Bernard Padoan • 19 septembre 2024
On le sait, depuis la terrible crise énergétique traversée par l’Europe à la suite de l’invasion russe en Ukraine, l’électricité nucléaire a connu un net regain d’intérêt. L’atome est vu comme un vecteur de sécurité d’approvisionnement et d’indépendance énergétique. Plusieurs pays ont remis le nucléaire en tête de leur agenda énergétique. En Europe, une alliance de douze pays, parmi lesquels la France, les Pays-Bas, la Pologne ou encore la République tchèque, s’est fixé comme objectif une puissance installée de 150 GW à l’horizon 2050 dans l’UE – contre 100 actuellement. Et à l’échelle mondiale, c’est un triplement du parc nucléaire mondial qui est promis par certains. En France, le démarrage de l’EPR de Flamanville, après 17 ans de travaux, au lieu des cinq prévus, est vu comme le signe d’un renouveau possible pour la filière qui doit maintenant s’atteler à la construction de six autres réacteurs EPR2.
Mais le chemin à parcourir est encore (très) long. Selon le dernier Rapport sur l’état de l’industrie nucléaire mondiale (WNISR), rédigé chaque année par une quinzaine d’experts dans le secteur de l’énergie sous la direction du consultant indépendant allemand Mycle Schneider, la part du nucléaire dans la production mondiale d’électricité a atteint fin 2023 un étiage à 9,15 %, un niveau qui n’avait plus été vu depuis « quatre décennies », soit le milieu des années 80, et ce en dépit d’une légère progression en termes bruts (+2,2 % à 2.602 TWh). C’est loin du pic de 1996, lorsque l’atome pesait 17,5 % de l’électricité générée sur la planète. Les auteurs du WNISR rappellent que dans le même temps, les énergies renouvelables hors hydroélectricité – soit principalement le solaire et l’éolien – ont vu leur part dans le mix électrique mondial grimper à 15,9 %. On notera qu’en matière de consommation d’énergie primaire – pour la production électrique, mais aussi le transport, le chauffage, l’industrie… – à l’échelle de la planète, tant le nucléaire que les renouvelables, avec des parts de respectivement 4 et 7,5 %, restent encore très loin des sources fossiles (pétrole, charbon et gaz), qui pèsent plus de 75 % du mix.
Hyperactivité chinoise
A la mi 2024, selon le décompte du WNISR, 408 réacteurs nucléaires, totalisant une puissance de 367 GW, étaient en service dans le monde, soit 30 unités de moins que le pic atteint en 2002. Sur le podium des pays les plus nucléarisés, la Chine s’est intercalée depuis quatre ans entre les Etats-Unis et la France. En une vingtaine d’années, Pékin s’est imposé comme un acteur majeur de l’énergie nucléaire. A l’heure actuelle, sur 59 réacteurs en cours de construction, 27 le sont en Chine, souligne le rapport. Sur les deux dernières décennies, c’est l’hyperactivité de cette dernière qui a, en grande partie, permis de maintenir l’équilibre entre mises en services et fermetures de réacteurs. Entre 2004 et 2023, il y a eu 102 démarrages et 104 fermetures dans le monde : sachant que la Chine a mis en service 49 réacteurs et n’en a éteint aucun, cela veut dire que le solde net pour le reste de la planète est de – 51 unités.
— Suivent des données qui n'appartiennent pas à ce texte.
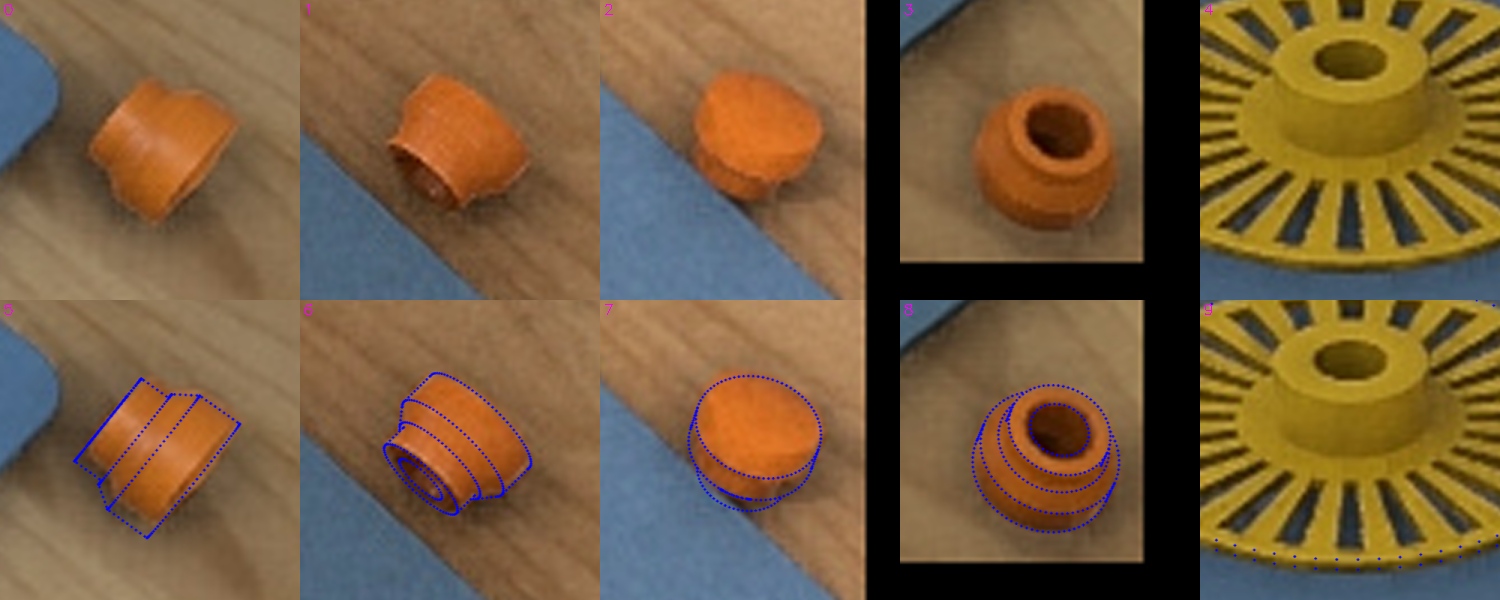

Mais si les Chinois sont les premiers constructeurs de réacteurs nucléaires, ils ont pour particularité de jouer presque uniquement à domicile – ils n’ont vendu de réacteurs qu’au Pakistan. En fait, c’est Moscou qui domine toujours le marché comme fournisseur de technologie nucléaire, avec 26 réacteurs de conception russe en cours de construction dans le monde (en Egypte, en Turquie, en Iran, en Slovaquie, au Bangladesh et même en Chine) à la fin juin 2024. Les Russes ont également un « rôle clé dans la fourniture de services liés au combustible nucléaire », note le WNISR, en ce compris l’extraction d’uranium, l’enrichissement de ce dernier et la fabrication d’assemblages de combustible pour les réacteurs de conception soviétique – dont 19 sont encore en service en Europe et 15 en Ukraine. Les auteurs du rapport soulignent que le secteur nucléaire russe est resté exempt de sanctions de la part de l’Union européenne, « une indication claire de la dépendance à la Russie dans ce domaine ».